Methods: This retrospective cohort study used an administrative claims database and identified patients with IBD who were new users of either JAK inhibitors (n=856) or TNF antagonists (n=9422) between 2016 and 2023. Mean age was 45 years.
Key findings:
There was no difference in the risk of VTE (1.3 vs 1.2; HR, 0.66; 95% CI, 0.28–1.57) and MACE (0.4 vs 0.7; HR, 0.50; 95% CI, 0.19–1.30)
There was no difference in the risk of serious infections (4.9 vs 5.4; HR, 0.97); however, JAK inhibitors were associated with an increase risk of overall infections (incidence rate, 62.4 per 100 person-years [PY] vs 37.4 per 100 PY; hazard ratio [HR], 1.60)
The authors note that their findings differ from the ORAL study (Ytterberg et al. NEJM 2022; 386: 316-326.) which showed higher risk of MACE in patients receiving tofacitinib. In the current study, even in patients deemed to be at higher risk for MACE (age >50 years with at least 1 cardiovascular risk factor), JAK inhibitors were associated with lower incidence and risk of MACE compared with TNF antagonists (IR per 1000 PY, 0.4 vs 2.1, HR 0.10).
My take (borrowed from the authors) “It is unlikely that JAK inhibitors are associated with higher risk of VTE and MACE compared with TNF antagonists in most patients with IBD.”
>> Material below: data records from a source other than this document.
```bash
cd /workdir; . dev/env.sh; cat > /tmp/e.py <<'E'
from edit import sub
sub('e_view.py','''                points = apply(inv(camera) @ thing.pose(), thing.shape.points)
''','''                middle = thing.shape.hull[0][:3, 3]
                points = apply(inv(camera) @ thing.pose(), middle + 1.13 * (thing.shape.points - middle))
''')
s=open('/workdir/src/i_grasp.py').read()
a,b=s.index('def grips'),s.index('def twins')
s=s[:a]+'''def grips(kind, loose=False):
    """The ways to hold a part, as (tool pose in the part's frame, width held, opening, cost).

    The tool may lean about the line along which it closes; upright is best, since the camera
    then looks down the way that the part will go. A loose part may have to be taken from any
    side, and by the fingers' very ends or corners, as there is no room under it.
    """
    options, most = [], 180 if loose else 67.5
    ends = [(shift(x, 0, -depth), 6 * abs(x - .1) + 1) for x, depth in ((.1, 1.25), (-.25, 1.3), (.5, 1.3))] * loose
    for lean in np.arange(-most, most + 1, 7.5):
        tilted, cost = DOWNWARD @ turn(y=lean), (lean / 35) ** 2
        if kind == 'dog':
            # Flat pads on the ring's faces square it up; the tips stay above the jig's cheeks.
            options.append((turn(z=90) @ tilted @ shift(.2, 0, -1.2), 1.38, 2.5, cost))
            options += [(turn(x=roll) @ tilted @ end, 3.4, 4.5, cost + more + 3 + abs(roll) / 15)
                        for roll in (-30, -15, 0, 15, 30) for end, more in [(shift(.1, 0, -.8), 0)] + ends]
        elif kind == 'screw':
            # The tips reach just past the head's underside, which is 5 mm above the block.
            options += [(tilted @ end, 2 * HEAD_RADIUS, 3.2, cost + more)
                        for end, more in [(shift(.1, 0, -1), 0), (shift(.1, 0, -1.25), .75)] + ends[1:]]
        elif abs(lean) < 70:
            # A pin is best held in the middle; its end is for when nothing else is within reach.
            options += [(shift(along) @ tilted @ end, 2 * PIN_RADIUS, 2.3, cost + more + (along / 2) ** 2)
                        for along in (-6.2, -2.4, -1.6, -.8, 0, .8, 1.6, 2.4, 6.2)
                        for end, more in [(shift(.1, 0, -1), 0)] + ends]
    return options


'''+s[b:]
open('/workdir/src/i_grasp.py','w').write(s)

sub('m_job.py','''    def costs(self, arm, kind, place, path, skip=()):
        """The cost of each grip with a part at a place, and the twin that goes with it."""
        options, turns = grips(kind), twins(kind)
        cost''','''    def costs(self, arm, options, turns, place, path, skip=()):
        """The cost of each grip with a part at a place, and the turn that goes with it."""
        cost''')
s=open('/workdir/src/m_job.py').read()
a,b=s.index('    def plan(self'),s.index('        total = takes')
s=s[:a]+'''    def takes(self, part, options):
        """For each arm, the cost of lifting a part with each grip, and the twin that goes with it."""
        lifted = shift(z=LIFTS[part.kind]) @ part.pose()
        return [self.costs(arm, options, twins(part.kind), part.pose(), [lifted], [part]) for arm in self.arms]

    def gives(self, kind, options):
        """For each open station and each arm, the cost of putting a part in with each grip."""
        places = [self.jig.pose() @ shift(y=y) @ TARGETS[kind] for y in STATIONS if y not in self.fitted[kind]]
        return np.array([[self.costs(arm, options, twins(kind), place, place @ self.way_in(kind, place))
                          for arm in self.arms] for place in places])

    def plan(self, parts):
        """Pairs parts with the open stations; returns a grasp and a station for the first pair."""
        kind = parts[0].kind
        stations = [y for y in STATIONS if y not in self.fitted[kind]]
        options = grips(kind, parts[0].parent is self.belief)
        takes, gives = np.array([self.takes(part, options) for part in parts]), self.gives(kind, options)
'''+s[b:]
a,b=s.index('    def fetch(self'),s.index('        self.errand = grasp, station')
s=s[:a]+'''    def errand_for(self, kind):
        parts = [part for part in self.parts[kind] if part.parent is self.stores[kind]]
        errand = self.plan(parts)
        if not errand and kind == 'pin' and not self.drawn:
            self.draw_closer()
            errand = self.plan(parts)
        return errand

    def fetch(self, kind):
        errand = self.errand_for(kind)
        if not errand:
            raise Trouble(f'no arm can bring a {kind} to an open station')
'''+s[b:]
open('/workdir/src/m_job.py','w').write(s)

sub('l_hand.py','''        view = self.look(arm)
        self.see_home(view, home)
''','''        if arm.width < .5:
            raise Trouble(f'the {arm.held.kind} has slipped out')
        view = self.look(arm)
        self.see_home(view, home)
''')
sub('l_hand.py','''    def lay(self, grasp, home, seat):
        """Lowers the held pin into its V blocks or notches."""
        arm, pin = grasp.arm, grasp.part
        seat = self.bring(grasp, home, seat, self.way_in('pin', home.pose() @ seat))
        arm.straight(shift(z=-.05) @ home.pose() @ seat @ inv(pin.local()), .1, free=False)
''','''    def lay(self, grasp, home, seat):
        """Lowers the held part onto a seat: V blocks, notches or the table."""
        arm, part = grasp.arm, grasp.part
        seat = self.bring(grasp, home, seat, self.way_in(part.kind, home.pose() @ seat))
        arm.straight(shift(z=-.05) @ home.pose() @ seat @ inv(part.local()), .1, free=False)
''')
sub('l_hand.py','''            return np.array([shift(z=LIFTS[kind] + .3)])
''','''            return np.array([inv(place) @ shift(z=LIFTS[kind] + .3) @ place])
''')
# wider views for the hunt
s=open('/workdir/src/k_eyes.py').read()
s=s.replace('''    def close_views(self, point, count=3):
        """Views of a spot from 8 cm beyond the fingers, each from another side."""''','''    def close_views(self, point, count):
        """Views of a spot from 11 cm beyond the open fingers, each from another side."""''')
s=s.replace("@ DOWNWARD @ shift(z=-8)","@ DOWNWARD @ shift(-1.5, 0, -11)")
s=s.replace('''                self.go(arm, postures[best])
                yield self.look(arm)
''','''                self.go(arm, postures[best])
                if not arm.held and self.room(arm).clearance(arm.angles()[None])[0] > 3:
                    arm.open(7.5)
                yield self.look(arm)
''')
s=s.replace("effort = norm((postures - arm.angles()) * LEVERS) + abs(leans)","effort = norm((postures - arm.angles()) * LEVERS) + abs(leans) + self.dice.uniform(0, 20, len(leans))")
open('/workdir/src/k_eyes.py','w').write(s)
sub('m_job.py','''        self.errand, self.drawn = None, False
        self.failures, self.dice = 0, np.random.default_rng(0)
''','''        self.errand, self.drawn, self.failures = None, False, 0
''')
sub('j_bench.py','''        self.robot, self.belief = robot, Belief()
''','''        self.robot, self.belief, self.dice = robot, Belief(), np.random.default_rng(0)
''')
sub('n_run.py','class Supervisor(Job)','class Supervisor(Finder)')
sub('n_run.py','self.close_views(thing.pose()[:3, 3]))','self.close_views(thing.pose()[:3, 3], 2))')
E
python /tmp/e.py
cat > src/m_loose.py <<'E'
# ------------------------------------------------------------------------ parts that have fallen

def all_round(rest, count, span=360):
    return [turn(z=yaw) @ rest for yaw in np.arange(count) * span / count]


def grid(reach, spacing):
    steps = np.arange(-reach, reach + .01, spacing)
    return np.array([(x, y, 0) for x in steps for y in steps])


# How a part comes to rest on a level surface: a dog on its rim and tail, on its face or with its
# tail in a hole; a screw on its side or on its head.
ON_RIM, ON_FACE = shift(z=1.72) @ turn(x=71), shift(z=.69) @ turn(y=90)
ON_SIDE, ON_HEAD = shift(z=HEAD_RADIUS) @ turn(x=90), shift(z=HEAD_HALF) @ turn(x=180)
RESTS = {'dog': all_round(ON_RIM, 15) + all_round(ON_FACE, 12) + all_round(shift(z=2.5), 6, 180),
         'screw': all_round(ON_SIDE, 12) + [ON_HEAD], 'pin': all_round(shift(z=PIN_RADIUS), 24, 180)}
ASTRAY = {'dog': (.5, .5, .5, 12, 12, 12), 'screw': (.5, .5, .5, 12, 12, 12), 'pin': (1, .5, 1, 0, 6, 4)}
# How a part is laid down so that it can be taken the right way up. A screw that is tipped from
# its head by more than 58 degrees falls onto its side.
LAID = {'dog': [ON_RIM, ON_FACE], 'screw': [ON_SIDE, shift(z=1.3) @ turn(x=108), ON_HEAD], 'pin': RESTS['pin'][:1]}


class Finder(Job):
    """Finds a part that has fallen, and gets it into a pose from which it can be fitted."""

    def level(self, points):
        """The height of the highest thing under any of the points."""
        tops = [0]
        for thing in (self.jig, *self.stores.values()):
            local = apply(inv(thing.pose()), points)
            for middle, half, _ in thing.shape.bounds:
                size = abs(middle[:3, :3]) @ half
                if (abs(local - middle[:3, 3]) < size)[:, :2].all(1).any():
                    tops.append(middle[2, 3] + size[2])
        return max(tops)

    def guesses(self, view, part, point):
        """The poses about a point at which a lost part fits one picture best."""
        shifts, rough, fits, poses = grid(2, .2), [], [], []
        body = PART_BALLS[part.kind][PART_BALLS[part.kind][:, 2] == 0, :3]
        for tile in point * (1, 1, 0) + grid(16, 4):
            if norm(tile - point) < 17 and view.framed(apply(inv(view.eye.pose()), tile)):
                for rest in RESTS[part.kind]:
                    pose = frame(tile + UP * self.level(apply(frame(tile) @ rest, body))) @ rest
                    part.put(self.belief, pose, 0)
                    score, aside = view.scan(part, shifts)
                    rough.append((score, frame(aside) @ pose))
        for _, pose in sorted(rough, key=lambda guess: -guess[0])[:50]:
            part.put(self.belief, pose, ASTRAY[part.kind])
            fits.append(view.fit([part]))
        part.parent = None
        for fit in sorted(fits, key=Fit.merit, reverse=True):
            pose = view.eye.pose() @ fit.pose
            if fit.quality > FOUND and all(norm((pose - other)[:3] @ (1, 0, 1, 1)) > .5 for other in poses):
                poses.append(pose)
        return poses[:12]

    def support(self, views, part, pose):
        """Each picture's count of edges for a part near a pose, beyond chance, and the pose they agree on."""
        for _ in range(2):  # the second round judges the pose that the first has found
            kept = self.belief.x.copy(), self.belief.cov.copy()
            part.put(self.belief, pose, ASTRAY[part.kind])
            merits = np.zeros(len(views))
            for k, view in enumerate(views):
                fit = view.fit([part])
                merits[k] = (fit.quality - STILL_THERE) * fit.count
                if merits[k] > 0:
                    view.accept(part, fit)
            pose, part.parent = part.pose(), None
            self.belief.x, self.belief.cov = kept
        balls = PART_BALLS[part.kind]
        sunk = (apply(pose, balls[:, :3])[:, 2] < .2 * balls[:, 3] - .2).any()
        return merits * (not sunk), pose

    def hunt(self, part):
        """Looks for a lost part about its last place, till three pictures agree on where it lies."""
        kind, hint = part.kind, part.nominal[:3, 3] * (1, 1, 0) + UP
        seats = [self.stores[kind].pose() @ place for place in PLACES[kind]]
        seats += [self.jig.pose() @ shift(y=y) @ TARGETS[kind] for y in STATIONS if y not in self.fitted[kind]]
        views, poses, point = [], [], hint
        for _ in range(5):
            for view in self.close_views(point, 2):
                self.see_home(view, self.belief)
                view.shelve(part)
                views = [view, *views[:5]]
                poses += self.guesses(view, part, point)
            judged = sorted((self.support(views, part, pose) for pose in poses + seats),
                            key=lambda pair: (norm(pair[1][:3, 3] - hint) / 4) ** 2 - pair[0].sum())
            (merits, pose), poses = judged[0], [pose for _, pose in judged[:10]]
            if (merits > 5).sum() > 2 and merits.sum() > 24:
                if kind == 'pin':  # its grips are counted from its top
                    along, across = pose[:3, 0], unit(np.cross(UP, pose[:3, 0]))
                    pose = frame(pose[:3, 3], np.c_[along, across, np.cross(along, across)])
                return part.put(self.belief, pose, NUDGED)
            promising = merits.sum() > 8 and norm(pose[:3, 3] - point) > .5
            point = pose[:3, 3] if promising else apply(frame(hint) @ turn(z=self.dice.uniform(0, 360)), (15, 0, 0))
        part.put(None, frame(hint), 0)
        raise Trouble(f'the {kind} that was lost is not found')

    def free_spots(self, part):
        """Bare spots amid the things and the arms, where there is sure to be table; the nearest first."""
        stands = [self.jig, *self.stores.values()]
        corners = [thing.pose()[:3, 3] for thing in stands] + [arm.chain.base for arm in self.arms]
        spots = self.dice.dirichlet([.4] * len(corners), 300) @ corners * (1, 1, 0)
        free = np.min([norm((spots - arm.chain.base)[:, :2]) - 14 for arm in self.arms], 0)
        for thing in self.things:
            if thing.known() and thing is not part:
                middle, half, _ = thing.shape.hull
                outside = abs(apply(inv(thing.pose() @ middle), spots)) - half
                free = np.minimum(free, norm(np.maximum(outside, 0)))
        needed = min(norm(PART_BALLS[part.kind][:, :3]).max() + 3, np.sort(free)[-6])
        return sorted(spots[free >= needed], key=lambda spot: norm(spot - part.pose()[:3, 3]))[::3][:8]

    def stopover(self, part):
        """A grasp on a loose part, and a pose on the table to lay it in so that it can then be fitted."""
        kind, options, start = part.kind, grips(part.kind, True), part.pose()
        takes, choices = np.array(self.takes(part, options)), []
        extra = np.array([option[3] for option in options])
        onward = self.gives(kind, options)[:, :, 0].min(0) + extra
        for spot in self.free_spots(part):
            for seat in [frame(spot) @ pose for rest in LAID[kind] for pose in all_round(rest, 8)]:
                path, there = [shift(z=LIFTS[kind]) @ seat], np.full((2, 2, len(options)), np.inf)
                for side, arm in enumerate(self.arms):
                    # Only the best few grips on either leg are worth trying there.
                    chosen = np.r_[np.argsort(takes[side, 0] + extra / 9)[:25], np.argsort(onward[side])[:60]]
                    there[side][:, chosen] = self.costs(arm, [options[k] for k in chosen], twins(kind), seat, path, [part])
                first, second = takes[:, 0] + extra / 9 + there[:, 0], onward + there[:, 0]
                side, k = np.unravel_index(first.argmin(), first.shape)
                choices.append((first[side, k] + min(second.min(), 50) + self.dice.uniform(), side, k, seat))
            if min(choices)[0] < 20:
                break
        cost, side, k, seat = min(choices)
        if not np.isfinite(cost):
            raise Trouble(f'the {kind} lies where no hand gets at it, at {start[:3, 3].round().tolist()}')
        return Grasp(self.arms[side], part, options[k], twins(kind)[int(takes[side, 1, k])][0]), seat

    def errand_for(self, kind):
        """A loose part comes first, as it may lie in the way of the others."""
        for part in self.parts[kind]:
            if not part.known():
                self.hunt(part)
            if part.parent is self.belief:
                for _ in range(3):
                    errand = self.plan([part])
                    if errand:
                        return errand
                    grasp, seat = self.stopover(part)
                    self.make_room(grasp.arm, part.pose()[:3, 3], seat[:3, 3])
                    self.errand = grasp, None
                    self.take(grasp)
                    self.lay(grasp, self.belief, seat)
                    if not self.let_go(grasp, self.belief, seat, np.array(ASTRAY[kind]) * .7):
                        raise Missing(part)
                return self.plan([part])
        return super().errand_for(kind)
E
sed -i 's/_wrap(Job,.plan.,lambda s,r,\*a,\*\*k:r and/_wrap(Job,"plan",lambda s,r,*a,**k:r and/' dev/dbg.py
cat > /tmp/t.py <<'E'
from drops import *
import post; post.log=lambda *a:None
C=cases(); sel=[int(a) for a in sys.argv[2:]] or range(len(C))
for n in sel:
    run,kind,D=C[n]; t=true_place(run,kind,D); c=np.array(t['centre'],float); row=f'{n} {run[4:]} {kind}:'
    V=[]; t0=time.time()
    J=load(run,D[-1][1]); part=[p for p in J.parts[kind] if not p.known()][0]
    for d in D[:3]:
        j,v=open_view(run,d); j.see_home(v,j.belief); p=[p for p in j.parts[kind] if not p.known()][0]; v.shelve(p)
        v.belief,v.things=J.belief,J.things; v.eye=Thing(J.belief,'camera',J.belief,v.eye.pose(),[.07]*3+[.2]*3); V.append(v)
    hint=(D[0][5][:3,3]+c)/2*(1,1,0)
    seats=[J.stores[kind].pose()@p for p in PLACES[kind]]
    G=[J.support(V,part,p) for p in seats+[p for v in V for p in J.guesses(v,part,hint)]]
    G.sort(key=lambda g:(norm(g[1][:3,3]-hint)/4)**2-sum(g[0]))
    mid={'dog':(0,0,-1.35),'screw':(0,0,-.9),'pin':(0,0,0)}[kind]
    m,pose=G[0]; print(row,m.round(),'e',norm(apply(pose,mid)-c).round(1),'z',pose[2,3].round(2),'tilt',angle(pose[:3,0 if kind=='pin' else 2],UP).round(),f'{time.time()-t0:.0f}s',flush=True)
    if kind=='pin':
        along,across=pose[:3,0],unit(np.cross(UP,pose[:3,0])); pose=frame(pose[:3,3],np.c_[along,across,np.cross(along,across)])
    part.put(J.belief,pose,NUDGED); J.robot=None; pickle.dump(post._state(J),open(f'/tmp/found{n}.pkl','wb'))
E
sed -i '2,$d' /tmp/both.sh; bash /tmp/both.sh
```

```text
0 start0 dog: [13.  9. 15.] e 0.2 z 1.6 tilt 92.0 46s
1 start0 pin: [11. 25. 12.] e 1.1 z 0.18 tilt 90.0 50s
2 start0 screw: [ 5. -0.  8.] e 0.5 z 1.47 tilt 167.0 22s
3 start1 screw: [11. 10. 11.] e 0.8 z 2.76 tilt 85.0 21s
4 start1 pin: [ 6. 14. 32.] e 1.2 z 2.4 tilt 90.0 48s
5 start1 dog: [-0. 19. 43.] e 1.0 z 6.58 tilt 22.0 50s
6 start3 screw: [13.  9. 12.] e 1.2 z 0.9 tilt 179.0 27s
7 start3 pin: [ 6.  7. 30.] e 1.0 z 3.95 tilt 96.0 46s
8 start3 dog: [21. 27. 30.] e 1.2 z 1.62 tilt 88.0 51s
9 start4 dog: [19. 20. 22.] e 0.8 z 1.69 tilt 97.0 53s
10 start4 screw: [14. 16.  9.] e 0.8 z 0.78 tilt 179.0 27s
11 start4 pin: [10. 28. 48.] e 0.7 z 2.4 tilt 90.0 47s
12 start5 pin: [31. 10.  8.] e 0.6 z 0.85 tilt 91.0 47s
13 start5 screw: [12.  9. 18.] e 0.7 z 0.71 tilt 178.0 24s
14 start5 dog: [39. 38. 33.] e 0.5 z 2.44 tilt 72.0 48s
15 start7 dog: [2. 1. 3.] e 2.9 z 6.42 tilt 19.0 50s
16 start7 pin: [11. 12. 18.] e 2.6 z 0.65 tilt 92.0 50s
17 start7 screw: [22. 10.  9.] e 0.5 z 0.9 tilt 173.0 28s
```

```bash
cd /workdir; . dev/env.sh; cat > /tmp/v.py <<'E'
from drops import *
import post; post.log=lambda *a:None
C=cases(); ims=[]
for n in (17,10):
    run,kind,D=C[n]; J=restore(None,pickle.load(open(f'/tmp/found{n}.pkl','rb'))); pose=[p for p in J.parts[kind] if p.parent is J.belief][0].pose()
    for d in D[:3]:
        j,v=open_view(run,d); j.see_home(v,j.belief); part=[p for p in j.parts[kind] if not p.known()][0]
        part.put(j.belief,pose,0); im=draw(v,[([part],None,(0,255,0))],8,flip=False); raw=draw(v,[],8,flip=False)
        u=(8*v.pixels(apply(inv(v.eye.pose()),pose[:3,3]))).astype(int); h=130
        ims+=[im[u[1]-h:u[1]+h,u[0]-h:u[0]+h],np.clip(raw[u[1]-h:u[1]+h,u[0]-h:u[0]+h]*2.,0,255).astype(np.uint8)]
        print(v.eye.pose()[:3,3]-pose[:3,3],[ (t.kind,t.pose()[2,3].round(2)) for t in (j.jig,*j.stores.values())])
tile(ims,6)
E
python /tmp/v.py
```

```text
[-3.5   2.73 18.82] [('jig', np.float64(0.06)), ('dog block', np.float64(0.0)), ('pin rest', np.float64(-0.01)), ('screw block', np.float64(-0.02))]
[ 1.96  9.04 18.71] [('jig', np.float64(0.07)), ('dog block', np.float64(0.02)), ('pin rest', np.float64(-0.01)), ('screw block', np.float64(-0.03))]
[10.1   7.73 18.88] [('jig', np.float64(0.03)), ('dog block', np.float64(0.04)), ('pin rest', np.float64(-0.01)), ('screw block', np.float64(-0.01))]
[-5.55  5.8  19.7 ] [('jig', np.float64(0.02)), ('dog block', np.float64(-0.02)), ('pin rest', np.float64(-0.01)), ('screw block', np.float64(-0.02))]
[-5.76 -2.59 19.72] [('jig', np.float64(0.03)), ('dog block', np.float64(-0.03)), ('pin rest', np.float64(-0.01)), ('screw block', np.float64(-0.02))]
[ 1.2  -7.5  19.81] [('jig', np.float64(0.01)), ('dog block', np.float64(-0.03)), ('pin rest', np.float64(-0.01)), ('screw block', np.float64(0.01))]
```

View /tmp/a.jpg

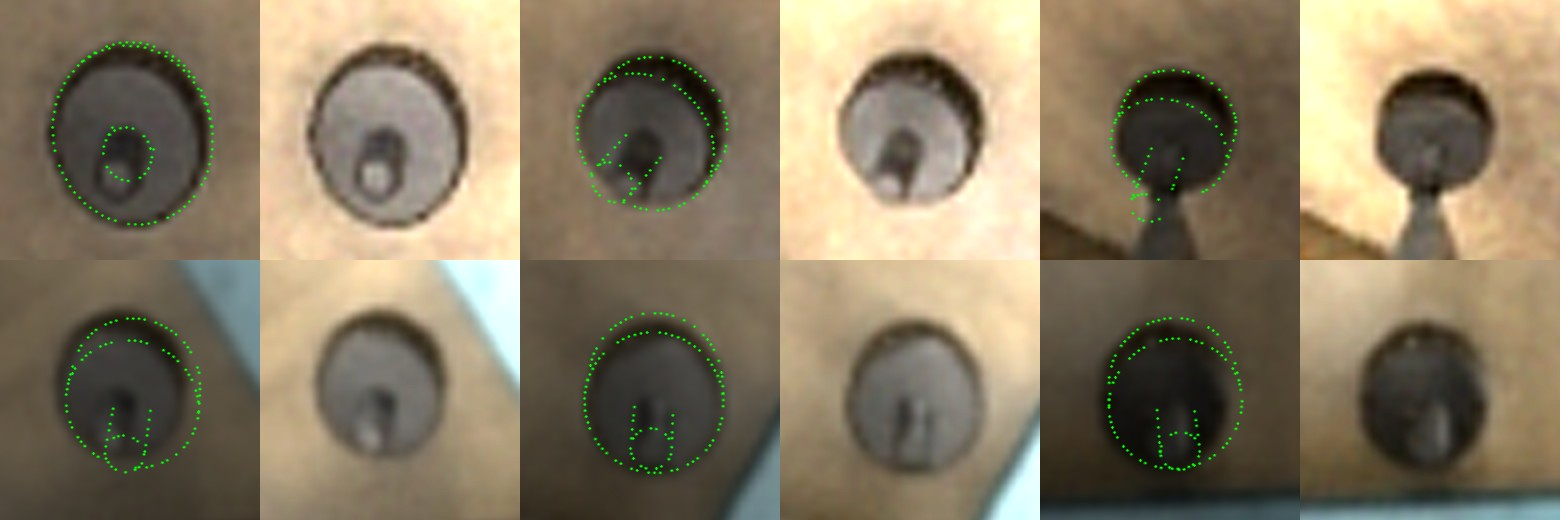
Methods: This was a prospective cohort study of patients (n=181 — 79 CD, 83 UC, 6 -IBD-U, 13 with IPAA) treated with UPA between April 2022 and November 2023. Included patients responded to UPA induction, had loss of response (LOR) after dose reduction, and subsequently received reinduction therapy with 45 mg QD. They were followed for a median duration 93 weeks.
Key findings:
Dose escalation to 45 mg QD for a median of 13 weeks (IQR, 8–36 weeks) recaptured clinical response in 80.4%
Among patients who recaptured response, 19 again reduced dose
93.8% of patients on 45 mg QD maintained remission vs 21.1% who again dropped to 30 mg QD (P < .001)
Acne/rosacea was the most common adverse event (39%); there were no serious adverse events
In their discussion, the authors note that dose escalation with another JAK inhibitor, tofacitinib, also has been shown to reverse LOR (in about 50%). In addition, they note that “in our experience, prolonged exposure to 45 mg QDD UPA is safe.” Though, “a longer follow-up period…is required to address long-term safety of UPA in IBD, especially at a higher dose.”
My take: Many patients taking UPA have not responded to multiple other advanced therapy. As such, the potential to recapture response with a higher dose of UPA is an important finding. Dose intensification is an effective strategy for most of the advanced therapies.
Briefly noted: S Honap et al.Clin Gastroenterol Hepatol 2026; 24: 784-793. Open Access! Comparative Effectiveness of Tofacitinib vs Upadacitinib for the Treatment of Acute Severe Ulcerative Colitis In this retrospective study of 111 adults with ASUC, Between days 3 and 7 after treatment initiation, upadacitinib was associated with greater response rates (84% vs 54%), but response/remission was comparable at day 98 (45%/36% vs 55%/48%) and day 182 (29/29% vs 39/34%).